这个政权的支柱有三:革命卫队控制的暴力机器、革命卫队及宗教基金会控制的经济命脉,以及反美反以的意识形态。革命卫队拥有 19 万精锐部队,装备精良,忠诚度远高于常规军队。他们不仅是军事力量,更是一个庞大的商业帝国,控制着石油走私、建筑工程、电信网络等关键领域。宗教基金会则掌握着价值数百亿美元的资产,为政权提供了财政缓冲。
在这样的权力结构下,哈梅内伊逃亡的可能性极低。作为伊斯兰共和国的最高领袖,他的合法性来自 " 法基赫监国 " 的神学理论,逃亡意味着整个理论基础的崩溃,意味着革命的终结。
更可能的场景是,他会启动 " 堡垒伊朗 " 战略:依托伊朗复杂的山地地形,利用地下导弹基地网络,将战争拖入持久消耗战。
革命卫队会坚持到底吗?对革命卫队高层而言,投降意味着失去一切:政治权力、经济利益,甚至可能面临战争罪的追究。
相比之下,即便是一场凶险的战争,至少还保留着一线生机。这种 " 背水一战 " 的心态,反而可能让革命卫队表现出超乎寻常的战斗意志。

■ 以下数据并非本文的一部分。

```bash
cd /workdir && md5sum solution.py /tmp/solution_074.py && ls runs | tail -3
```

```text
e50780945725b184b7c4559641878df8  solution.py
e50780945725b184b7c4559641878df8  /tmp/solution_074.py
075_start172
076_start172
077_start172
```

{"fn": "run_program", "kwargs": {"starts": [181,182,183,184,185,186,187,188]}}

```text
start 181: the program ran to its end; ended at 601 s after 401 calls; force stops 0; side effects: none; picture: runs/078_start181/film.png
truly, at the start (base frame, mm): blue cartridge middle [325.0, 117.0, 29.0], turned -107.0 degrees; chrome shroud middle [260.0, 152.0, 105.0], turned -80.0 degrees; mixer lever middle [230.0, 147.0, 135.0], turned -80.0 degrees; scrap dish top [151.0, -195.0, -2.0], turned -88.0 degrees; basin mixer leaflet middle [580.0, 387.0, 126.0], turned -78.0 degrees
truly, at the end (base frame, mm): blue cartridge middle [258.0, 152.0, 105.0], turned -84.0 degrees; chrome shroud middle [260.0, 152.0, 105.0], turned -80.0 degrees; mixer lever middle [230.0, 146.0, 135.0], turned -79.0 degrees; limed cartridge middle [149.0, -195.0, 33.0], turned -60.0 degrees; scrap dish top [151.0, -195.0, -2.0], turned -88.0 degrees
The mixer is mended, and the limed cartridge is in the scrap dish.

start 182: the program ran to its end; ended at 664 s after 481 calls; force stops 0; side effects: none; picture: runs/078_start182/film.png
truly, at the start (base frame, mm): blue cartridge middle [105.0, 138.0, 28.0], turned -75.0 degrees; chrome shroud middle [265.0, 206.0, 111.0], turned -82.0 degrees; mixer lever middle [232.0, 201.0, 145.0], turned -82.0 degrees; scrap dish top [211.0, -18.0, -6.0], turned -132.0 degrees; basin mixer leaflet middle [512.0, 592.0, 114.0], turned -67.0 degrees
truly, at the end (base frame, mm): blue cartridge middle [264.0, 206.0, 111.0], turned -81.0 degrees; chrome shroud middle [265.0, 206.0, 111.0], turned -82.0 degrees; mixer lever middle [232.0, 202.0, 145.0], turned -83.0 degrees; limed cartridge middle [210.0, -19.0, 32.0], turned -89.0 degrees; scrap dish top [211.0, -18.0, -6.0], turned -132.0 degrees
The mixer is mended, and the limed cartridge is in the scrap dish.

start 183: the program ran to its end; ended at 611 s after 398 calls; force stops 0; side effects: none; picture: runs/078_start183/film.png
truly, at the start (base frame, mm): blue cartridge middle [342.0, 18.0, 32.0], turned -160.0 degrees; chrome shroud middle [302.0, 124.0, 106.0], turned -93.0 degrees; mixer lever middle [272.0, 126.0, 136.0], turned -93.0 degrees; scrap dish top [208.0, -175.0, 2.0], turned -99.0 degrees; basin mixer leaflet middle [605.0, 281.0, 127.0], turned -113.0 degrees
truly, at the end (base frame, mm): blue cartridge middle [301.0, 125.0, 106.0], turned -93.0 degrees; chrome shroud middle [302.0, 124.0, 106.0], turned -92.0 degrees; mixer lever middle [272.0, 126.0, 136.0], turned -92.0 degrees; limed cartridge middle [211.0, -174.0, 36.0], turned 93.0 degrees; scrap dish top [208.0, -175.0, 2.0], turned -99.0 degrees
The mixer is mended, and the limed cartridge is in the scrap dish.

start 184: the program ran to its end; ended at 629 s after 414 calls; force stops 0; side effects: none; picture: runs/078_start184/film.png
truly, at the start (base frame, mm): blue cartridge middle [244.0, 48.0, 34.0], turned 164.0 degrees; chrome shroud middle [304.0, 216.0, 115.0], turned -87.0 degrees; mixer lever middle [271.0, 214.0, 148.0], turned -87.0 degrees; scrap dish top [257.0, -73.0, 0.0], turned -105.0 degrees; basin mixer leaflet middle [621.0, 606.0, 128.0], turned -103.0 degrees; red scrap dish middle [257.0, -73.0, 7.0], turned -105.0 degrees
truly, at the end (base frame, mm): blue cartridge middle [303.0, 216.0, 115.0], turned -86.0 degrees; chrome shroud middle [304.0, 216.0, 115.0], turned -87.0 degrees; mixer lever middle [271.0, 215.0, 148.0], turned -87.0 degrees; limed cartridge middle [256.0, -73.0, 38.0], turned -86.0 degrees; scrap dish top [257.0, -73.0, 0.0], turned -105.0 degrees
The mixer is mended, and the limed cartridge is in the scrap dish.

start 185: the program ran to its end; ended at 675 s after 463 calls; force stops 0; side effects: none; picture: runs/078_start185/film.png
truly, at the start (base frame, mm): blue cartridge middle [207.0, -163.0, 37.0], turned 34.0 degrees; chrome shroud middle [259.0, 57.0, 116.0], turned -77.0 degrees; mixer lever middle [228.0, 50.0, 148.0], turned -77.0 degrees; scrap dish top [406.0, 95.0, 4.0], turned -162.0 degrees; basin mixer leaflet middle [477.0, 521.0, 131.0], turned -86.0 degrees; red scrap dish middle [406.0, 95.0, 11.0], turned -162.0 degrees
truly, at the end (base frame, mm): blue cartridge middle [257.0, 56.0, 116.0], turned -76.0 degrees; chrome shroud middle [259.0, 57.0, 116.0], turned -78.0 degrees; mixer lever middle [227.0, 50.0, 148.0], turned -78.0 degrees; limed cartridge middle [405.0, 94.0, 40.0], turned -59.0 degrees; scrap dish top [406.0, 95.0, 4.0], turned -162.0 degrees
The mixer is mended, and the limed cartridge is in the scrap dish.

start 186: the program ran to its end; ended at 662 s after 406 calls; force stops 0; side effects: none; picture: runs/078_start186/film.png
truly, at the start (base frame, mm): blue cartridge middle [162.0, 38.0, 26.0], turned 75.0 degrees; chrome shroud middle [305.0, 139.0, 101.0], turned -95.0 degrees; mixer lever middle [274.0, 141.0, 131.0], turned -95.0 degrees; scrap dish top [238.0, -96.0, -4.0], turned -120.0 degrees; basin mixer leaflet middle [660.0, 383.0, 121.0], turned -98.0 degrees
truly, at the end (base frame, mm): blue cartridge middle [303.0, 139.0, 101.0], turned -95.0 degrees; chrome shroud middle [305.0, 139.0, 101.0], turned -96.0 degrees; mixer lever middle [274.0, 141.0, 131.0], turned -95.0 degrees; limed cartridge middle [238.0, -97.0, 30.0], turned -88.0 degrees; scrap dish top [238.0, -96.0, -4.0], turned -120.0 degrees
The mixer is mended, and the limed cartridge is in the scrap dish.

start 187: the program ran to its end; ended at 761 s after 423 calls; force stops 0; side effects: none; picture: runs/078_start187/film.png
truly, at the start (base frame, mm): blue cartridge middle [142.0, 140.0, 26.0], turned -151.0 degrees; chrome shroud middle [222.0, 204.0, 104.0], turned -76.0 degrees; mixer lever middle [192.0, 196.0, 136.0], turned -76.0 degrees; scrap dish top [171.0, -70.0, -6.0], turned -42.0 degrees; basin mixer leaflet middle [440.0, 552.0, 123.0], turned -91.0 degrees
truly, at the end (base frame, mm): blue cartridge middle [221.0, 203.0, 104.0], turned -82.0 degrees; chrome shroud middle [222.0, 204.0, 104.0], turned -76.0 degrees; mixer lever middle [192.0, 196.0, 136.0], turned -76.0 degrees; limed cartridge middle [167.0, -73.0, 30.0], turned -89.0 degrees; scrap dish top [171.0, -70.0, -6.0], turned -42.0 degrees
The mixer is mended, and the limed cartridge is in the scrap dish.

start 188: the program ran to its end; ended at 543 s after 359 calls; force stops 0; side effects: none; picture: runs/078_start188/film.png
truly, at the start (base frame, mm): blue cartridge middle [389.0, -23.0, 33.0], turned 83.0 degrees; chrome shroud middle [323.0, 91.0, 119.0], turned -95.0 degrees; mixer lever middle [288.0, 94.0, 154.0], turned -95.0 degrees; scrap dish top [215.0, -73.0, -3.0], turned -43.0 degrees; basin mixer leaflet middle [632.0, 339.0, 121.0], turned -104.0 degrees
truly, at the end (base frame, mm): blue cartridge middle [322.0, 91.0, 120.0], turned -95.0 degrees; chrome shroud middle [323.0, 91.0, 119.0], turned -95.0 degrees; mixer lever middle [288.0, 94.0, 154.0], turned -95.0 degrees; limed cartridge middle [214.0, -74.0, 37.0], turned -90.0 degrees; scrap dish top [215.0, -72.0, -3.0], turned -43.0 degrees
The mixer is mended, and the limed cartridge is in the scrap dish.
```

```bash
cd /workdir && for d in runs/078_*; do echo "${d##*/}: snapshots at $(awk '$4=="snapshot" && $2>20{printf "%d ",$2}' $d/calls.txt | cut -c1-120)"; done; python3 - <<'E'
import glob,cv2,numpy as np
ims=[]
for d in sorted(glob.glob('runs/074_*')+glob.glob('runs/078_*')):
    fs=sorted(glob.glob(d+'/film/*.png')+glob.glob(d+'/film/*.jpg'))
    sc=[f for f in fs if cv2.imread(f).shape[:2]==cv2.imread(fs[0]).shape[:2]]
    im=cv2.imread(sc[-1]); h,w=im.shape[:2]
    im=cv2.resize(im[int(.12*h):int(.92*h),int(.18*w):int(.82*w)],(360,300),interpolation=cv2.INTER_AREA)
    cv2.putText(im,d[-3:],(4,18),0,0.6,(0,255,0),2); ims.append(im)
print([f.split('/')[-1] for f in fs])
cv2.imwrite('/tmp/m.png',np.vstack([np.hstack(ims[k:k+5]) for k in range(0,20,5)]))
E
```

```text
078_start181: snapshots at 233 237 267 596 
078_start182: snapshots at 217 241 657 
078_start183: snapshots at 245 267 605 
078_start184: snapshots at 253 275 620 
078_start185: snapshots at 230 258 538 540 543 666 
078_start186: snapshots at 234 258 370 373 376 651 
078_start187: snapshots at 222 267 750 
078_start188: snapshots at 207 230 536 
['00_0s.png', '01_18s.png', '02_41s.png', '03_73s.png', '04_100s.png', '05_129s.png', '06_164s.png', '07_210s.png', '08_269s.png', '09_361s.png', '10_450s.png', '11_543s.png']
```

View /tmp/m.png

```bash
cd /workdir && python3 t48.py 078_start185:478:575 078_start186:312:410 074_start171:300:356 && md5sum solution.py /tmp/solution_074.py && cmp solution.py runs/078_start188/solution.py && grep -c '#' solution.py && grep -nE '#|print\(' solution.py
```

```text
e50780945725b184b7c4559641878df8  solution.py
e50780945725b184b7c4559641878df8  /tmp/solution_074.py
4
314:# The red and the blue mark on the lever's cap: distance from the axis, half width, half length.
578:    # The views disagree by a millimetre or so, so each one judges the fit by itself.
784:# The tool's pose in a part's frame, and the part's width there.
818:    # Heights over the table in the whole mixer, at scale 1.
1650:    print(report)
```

伊朗政权还有一个算盘:将战争塑造为 " 民族存亡之战 ",激发民族主义情绪,让那些反对政府的民众在外敌入侵面前转而支持政权。问题在于,2026 年的伊朗民众,是否还会相信这套叙事?当他们已经在街头喊出 " 不要加沙,不要黎巴嫩 " 时,一场由政权自身的核计划引发的战争,是否还能激发爱国热情?
美国和伊朗的潜在战争,从来不只是核武器问题,而是中东主导权之争、美国国内政治需求、全球能源安全利益的复合叠加。特朗普需要一场胜利来摆脱国内困境,伊朗无力开战但不得不全力备战以重置谈判条件,以色列需要彻底消除核威胁。
三方的需求都很强烈,但三方的底线又都很坚硬。美国忌惮油价飙升和陷入新的中东泥潭,伊朗担心打击会加速政权灭亡,双方都有顾虑,但都在用行动试探对方的底线。
2 月底的最后期限正在逼近,谈判桌上看不到实质性突破的迹象,军事部署已经完成,各方的姿态都已强硬到很难后退。接下来的几周,世界可能会看到一条新的中东势力脉络线。